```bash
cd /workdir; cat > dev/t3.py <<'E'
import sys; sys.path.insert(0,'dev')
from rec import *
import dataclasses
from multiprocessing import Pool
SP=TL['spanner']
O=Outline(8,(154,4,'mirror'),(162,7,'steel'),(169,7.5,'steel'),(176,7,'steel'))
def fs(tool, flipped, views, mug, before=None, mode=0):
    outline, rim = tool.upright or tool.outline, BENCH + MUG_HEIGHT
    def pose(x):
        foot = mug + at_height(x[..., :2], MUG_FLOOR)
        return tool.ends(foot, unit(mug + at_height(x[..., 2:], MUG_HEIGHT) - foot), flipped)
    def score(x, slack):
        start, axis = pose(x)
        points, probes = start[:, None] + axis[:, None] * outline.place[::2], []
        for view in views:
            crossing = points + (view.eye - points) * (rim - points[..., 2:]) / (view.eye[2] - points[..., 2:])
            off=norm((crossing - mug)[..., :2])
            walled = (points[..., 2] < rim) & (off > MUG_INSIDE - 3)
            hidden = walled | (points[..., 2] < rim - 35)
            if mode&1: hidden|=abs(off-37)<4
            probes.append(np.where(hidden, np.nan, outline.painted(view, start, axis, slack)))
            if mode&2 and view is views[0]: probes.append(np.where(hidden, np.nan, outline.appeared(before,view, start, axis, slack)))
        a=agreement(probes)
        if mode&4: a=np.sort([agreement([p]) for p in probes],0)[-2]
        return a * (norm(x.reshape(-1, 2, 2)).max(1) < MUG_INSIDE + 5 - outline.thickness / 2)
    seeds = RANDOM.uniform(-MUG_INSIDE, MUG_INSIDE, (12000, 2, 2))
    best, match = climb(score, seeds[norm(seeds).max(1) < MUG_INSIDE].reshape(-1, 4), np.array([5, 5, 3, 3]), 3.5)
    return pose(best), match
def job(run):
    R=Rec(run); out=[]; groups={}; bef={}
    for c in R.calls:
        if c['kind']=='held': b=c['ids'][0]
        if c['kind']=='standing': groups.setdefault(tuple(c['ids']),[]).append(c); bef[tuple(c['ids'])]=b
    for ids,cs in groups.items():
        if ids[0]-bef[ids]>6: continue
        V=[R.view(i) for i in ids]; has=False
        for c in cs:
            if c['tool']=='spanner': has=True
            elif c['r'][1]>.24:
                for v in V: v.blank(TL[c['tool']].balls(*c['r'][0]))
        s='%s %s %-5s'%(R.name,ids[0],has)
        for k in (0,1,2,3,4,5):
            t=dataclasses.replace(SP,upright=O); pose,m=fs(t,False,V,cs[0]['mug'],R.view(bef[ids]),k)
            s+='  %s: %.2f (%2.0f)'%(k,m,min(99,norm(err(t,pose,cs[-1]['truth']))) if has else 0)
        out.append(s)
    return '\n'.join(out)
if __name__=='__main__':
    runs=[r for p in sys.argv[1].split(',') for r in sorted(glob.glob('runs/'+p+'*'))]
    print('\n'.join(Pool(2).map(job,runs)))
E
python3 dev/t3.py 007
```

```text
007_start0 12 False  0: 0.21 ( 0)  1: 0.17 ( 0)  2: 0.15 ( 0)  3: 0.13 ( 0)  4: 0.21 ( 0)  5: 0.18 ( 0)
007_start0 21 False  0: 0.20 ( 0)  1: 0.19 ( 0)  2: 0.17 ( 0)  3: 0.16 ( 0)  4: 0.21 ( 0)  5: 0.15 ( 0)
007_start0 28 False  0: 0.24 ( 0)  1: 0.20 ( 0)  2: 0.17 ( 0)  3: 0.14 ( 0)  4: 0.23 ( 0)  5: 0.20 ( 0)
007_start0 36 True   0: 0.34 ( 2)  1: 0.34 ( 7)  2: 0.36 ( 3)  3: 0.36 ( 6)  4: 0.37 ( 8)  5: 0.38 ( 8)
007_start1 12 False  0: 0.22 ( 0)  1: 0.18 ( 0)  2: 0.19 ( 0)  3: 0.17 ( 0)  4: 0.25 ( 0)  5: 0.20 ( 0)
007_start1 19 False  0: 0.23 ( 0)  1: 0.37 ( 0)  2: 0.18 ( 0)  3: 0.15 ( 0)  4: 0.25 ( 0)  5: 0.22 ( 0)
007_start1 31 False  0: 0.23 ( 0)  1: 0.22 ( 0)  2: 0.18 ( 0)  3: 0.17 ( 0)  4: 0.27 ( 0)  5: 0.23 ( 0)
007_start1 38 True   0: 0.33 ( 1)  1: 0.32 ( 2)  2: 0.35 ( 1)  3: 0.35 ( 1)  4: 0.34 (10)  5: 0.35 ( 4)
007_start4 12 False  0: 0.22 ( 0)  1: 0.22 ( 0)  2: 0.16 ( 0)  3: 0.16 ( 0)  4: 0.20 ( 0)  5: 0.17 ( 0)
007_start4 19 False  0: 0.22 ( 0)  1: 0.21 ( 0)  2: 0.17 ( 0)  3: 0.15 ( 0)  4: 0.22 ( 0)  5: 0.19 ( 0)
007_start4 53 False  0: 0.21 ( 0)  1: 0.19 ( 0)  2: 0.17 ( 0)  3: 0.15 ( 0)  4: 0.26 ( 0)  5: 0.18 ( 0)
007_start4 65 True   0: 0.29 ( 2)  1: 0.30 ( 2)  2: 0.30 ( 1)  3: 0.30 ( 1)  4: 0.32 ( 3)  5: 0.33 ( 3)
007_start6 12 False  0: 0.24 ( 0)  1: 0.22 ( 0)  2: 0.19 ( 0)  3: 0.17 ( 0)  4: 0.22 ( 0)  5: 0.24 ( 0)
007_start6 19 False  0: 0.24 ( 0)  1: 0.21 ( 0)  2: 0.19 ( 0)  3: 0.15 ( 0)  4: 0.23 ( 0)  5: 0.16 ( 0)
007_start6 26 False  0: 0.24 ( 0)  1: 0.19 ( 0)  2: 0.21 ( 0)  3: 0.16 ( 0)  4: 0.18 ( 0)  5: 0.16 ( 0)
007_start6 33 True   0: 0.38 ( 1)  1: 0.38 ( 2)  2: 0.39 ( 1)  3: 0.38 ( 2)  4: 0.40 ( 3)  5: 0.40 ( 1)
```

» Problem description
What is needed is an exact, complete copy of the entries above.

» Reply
```bash
cd /workdir; cat > dev/t3.py <<'E'
import sys; sys.path.insert(0,'dev')
from rec import *
import dataclasses
from multiprocessing import Pool
SP=TL['spanner']
O=Outline(8,(154,4,'mirror'),(162,7,'steel'),(169,7.5,'steel'),(176,7,'steel'))
def fs(tool, flipped, views, mug, before=None, mode=0):
    outline, rim = tool.upright or tool.outline, BENCH + MUG_HEIGHT
    def pose(x):
        foot = mug + at_height(x[..., :2], MUG_FLOOR)
        return tool.ends(foot, unit(mug + at_height(x[..., 2:], MUG_HEIGHT) - foot), flipped)
    def score(x, slack):
        start, axis = pose(x)
        points, probes = start[:, None] + axis[:, None] * outline.place[::2], []
        for view in views:
            crossing = points + (view.eye - points) * (rim - points[..., 2:]) / (view.eye[2] - points[..., 2:])
            off=norm((crossing - mug)[..., :2])
            walled = (points[..., 2] < rim) & (off > MUG_INSIDE - 3)
            hidden = walled | (points[..., 2] < rim - 35)
            if mode&1: hidden|=abs(off-37)<4
            probes.append(np.where(hidden, np.nan, outline.painted(view, start, axis, slack)))
            if mode&2 and view is views[0]: probes.append(np.where(hidden, np.nan, outline.appeared(before,view, start, axis, slack)))
        a=agreement(probes)
        if mode&4: a=np.sort([agreement([p]) for p in probes],0)[-2]
        return a * (norm(x.reshape(-1, 2, 2)).max(1) < MUG_INSIDE + 5 - outline.thickness / 2)
    seeds = RANDOM.uniform(-MUG_INSIDE, MUG_INSIDE, (12000, 2, 2))
    best, match = climb(score, seeds[norm(seeds).max(1) < MUG_INSIDE].reshape(-1, 4), np.array([5, 5, 3, 3]), 3.5)
    return pose(best), match
def job(run):
    R=Rec(run); out=[]; groups={}; bef={}
    for c in R.calls:
        if c['kind']=='held': b=c['ids'][0]
        if c['kind']=='standing': groups.setdefault(tuple(c['ids']),[]).append(c); bef[tuple(c['ids'])]=b
    for ids,cs in groups.items():
        if ids[0]-bef[ids]>6: continue
        V=[R.view(i) for i in ids]; has=False
        for c in cs:
            if c['tool']=='spanner': has=True
            elif c['r'][1]>.24:
                for v in V: v.blank(TL[c['tool']].balls(*c['r'][0]))
        s='%s %s %-5s'%(R.name,ids[0],has)
        for k in (0,1,2,3,4,5):
            t=dataclasses.replace(SP,upright=O); pose,m=fs(t,False,V,cs[0]['mug'],R.view(bef[ids]),k)
            s+='  %s: %.2f (%2.0f)'%(k,m,min(99,norm(err(t,pose,cs[-1]['truth']))) if has else 0)
        out.append(s)
    return '\n'.join(out)
if __name__=='__main__':
    runs=[r for p in sys.argv[1].split(',') for r in sorted(glob.glob('runs/'+p+'*'))]
    print('\n'.join(Pool(2).map(job,runs)))
E
python3 dev/t3.py 007
```

```text
007_start0 12 False  0: 0.21 ( 0)  1: 0.17 ( 0)  2: 0.15 ( 0)  3: 0.13 ( 0)  4: 0.21 ( 0)  5: 0.18 ( 0)
007_start0 21 False  0: 0.20 ( 0)  1: 0.19 ( 0)  2: 0.17 ( 0)  3: 0.16 ( 0)  4: 0.21 ( 0)  5: 0.15 ( 0)
007_start0 28 False  0: 0.24 ( 0)  1: 0.20 ( 0)  2: 0.17 ( 0)  3: 0.14 ( 0)  4: 0.23 ( 0)  5: 0.20 ( 0)
007_start0 36 True   0: 0.34 ( 2)  1: 0.34 ( 7)  2: 0.36 ( 3)  3: 0.36 ( 6)  4: 0.37 ( 8)  5: 0.38 ( 8)
007_start1 12 False  0: 0.22 ( 0)  1: 0.18 ( 0)  2: 0.19 ( 0)  3: 0.17 ( 0)  4: 0.25 ( 0)  5: 0.20 ( 0)
007_start1 19 False  0: 0.23 ( 0)  1: 0.37 ( 0)  2: 0.18 ( 0)  3: 0.15 ( 0)  4: 0.25 ( 0)  5: 0.22 ( 0)
007_start1 31 False  0: 0.23 ( 0)  1: 0.22 ( 0)  2: 0.18 ( 0)  3: 0.17 ( 0)  4: 0.27 ( 0)  5: 0.23 ( 0)
007_start1 38 True   0: 0.33 ( 1)  1: 0.32 ( 2)  2: 0.35 ( 1)  3: 0.35 ( 1)  4: 0.34 (10)  5: 0.35 ( 4)
007_start4 12 False  0: 0.22 ( 0)  1: 0.22 ( 0)  2: 0.16 ( 0)  3: 0.16 ( 0)  4: 0.20 ( 0)  5: 0.17 ( 0)
007_start4 19 False  0: 0.22 ( 0)  1: 0.21 ( 0)  2: 0.17 ( 0)  3: 0.15 ( 0)  4: 0.22 ( 0)  5: 0.19 ( 0)
007_start4 53 False  0: 0.21 ( 0)  1: 0.19 ( 0)  2: 0.17 ( 0)  3: 0.15 ( 0)  4: 0.26 ( 0)  5: 0.18 ( 0)
007_start4 65 True   0: 0.29 ( 2)  1: 0.30 ( 2)  2: 0.30 ( 1)  3: 0.30 ( 1)  4: 0.32 ( 3)  5: 0.33 ( 3)
007_start6 12 False  0: 0.24 ( 0)  1: 0.22 ( 0)  2: 0.19 ( 0)  3: 0.17 ( 0)  4: 0.22 ( 0)  5: 0.24 ( 0)
007_start6 19 False  0: 0.24 ( 0)  1: 0.21 ( 0)  2: 0.19 ( 0)  3: 0.15 ( 0)  4: 0.23 ( 0)  5: 0.16 ( 0)
007_start6 26 False  0: 0.24 ( 0)  1: 0.19 ( 0)  2: 0.21 ( 0)  3: 0.16 ( 0)  4: 0.18 ( 0)  5: 0.16 ( 0)
007_start6 33 True   0: 0.38 ( 1)  1: 0.38 ( 2)  2: 0.39 ( 1)  3: 0.38 ( 2)  4: 0.40 ( 3)  5: 0.40 ( 1)
```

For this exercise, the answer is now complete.